The RISD installment, its third and most comprehensive to date, was first exhibited at the Museu da Electricidade, in Lisbon, Portugal, in 2007. On that occasion, Montepegado and Zimmerman–whose partnership began with a figure-only exhibit in 2005–decided to employ industrial archetypes to add narrative weight to the overall montage. Using cement blocks of varying heights and dimensions as their foundation, they started constructing a complete miniature city, whose dramatically-lit towers and other buildings served as backdrop to the activities of its Lilliputian inhabitants. At Leeuwarden’s Princessehof Museum the following year, again playing at city planning, they added scaffolding, walkways and a street-like grid, conjuring a vibrant city surging uncontrollably ahead.
Cobbled together from hundreds of handcrafted figurative and architectural elements, all situated on or astride the white pedestals and walls, this installation teams with mazes of buildings, chimneys, industrial pipes, I-beams, stairs, a giant ladder and an army of assorted, downtrodden masses, seen either alone or in groups. Everywhere Zimmerman’s colorfully glazed men, when not involved in real work, can be seen arguing or fighting amongst themselves. Most are carting heavy loads, carrying industrial tools, and in some cases weapons of war. A number meld into the very loads they’re hauling, while others have jugs or tubes for heads. Crowning the lot is a large ominous black bridge and an elevated viewing platform, an arresting coda to this exercise in clay-nation.
Taken as a whole, Inner City is a window on the human condition, engendering a hypnotic, if crushing experience. Think of the urban dystopia of Fritz Lang’s Metropolis. Here too, the viewer is left contemplating the fate of humanity.
Illustrations represent various scenes from the installation, Inner City
by Edward Rubin, Contributing Writer
Inner City
Rhode Island School of Design
At the Museum of Art, Chace Center
Providence, RI
Learn more about Chace Center’s upcoming exhibits: www.risdmuseum.org
Chace Center in Rhode Island Features the Clay Wizardry of Arnie …

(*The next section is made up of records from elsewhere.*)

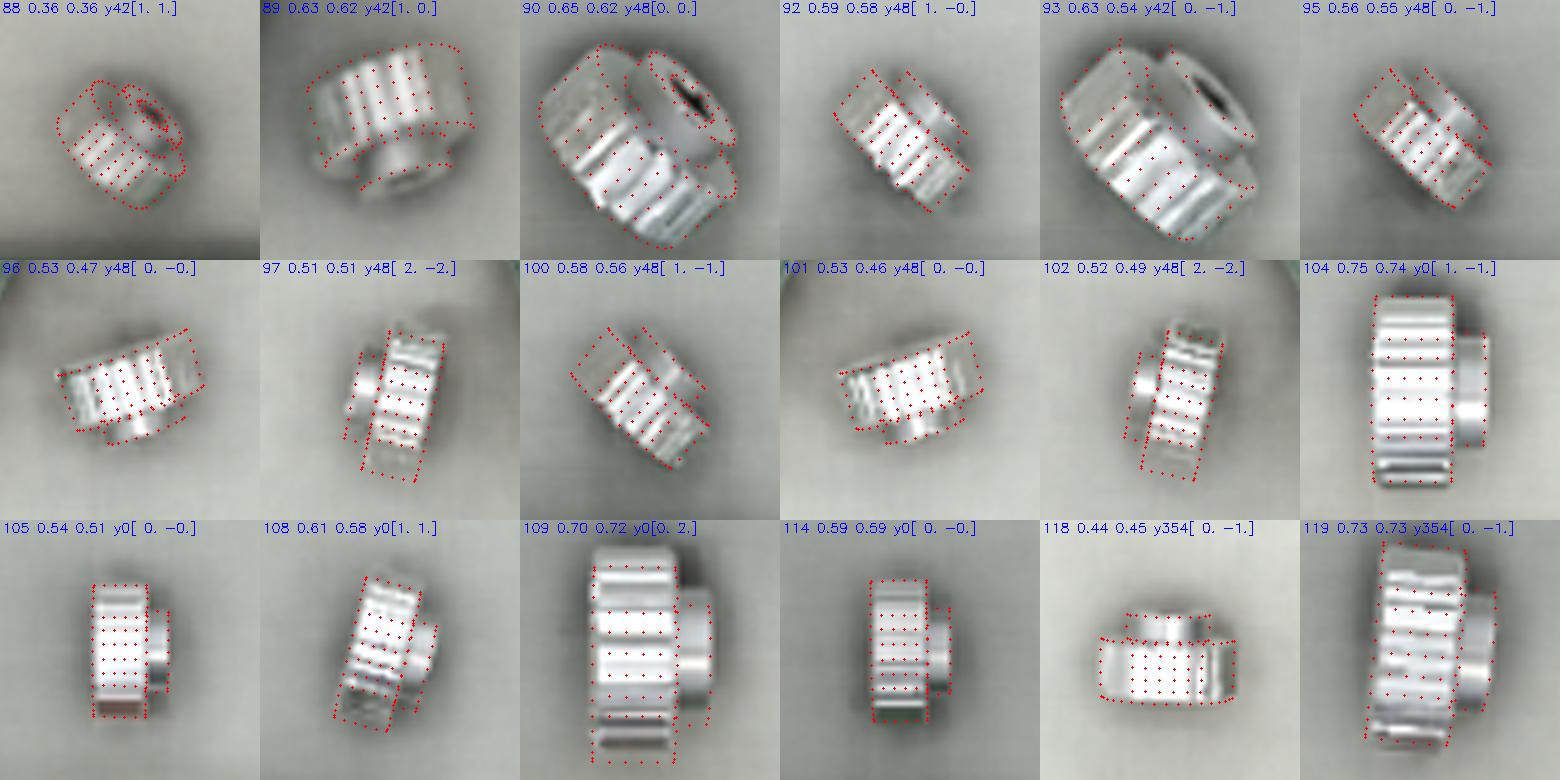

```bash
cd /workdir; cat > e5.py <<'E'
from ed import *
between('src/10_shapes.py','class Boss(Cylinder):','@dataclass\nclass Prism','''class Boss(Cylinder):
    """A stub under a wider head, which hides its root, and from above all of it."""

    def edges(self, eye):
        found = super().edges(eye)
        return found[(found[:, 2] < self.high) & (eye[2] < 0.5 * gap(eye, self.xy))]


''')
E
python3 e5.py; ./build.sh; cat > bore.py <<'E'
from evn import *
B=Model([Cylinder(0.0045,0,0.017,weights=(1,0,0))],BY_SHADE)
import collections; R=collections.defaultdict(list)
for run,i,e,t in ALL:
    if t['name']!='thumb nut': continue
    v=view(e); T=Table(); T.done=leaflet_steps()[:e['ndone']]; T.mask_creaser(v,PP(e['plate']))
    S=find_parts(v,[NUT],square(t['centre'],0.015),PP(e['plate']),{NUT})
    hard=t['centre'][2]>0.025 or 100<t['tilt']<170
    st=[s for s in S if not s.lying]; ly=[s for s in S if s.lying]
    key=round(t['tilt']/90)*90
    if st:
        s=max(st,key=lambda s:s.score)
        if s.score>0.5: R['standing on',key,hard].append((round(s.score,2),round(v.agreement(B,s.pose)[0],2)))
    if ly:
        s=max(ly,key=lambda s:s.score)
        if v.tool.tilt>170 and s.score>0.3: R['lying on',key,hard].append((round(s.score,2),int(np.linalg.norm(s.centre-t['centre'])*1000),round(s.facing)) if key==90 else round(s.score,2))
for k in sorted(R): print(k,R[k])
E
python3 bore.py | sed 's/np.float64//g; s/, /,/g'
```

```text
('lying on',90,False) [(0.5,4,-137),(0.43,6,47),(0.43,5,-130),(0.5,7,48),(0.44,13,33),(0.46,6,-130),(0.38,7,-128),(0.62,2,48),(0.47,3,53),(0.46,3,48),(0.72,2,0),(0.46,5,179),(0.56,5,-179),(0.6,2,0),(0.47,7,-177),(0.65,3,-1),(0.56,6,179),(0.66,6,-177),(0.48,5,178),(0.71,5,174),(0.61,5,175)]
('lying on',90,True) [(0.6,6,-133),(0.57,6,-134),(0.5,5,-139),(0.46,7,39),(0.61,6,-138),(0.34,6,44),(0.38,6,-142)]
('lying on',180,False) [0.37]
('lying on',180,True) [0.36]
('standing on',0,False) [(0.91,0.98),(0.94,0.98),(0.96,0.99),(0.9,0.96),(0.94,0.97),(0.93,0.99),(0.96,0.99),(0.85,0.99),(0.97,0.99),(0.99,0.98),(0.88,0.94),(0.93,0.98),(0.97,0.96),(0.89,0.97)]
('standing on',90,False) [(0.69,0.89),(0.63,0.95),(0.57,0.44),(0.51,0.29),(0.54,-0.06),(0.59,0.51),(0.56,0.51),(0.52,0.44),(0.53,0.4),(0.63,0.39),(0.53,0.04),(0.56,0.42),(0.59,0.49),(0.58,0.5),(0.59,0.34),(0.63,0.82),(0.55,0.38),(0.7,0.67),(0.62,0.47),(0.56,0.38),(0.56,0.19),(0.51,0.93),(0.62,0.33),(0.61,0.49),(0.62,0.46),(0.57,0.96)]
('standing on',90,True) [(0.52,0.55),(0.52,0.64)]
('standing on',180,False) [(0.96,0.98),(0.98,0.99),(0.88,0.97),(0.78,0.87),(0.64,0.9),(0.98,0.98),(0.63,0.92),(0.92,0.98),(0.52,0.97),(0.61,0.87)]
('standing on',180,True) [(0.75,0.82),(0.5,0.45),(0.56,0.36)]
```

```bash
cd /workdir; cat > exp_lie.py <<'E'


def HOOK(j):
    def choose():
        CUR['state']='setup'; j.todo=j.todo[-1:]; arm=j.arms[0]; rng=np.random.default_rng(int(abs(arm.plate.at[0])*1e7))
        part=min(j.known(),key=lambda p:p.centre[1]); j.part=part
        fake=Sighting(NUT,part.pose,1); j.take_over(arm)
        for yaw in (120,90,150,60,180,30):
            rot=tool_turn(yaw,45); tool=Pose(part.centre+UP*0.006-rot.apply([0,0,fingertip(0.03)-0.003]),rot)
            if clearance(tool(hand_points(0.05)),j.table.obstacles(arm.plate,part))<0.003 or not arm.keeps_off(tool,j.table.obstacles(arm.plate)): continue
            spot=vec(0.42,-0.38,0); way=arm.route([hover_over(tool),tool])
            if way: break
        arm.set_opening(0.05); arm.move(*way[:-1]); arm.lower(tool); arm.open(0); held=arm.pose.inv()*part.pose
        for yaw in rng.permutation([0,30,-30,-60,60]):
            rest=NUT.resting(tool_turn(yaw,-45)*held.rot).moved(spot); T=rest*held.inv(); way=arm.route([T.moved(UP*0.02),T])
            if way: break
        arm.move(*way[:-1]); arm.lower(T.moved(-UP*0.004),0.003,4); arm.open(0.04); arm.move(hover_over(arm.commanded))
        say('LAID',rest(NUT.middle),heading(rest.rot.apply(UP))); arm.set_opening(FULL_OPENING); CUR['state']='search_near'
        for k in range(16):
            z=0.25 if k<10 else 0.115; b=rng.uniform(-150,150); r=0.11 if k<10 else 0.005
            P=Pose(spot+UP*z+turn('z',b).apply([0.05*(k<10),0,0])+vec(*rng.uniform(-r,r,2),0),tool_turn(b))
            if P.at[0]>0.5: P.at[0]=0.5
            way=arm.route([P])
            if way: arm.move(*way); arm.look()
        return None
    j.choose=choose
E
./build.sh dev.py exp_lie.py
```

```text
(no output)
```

February 4, 2010 @ 7:11 am
[…] The Museum of Art’s, Chace Center, the largest gallery at Providence’s Rhode Island School of Design (RISD), was filled to the brim with an astonishing array of architectural scale models and tiny figurines, fashioned entirely out of clay. The mash-up of small male figures – the sculptor’s version of Everyman with strikingly similar facial and bodily characteristics–brings to mind countless crowd scenes found in Hollywood-version, Depression Era movies. A collaboration of New York ceramicist Arnie Zimmerman and Lisbon architect Tiago Montepegado, the convoluted twists and turns of this bustling model city readily invite reflections on the history of man. Think Balzac’s La Comédie humaine or the densely populated panels of Pieter Bruegel and Hieronymus Bosch: here mankind is seen variously at work, daydreaming, carousing, or marching off to war–in short, going through the daily grind of an industrialized society. You find the original post here http://www.artesmagazine.co … | Richard Friswell […]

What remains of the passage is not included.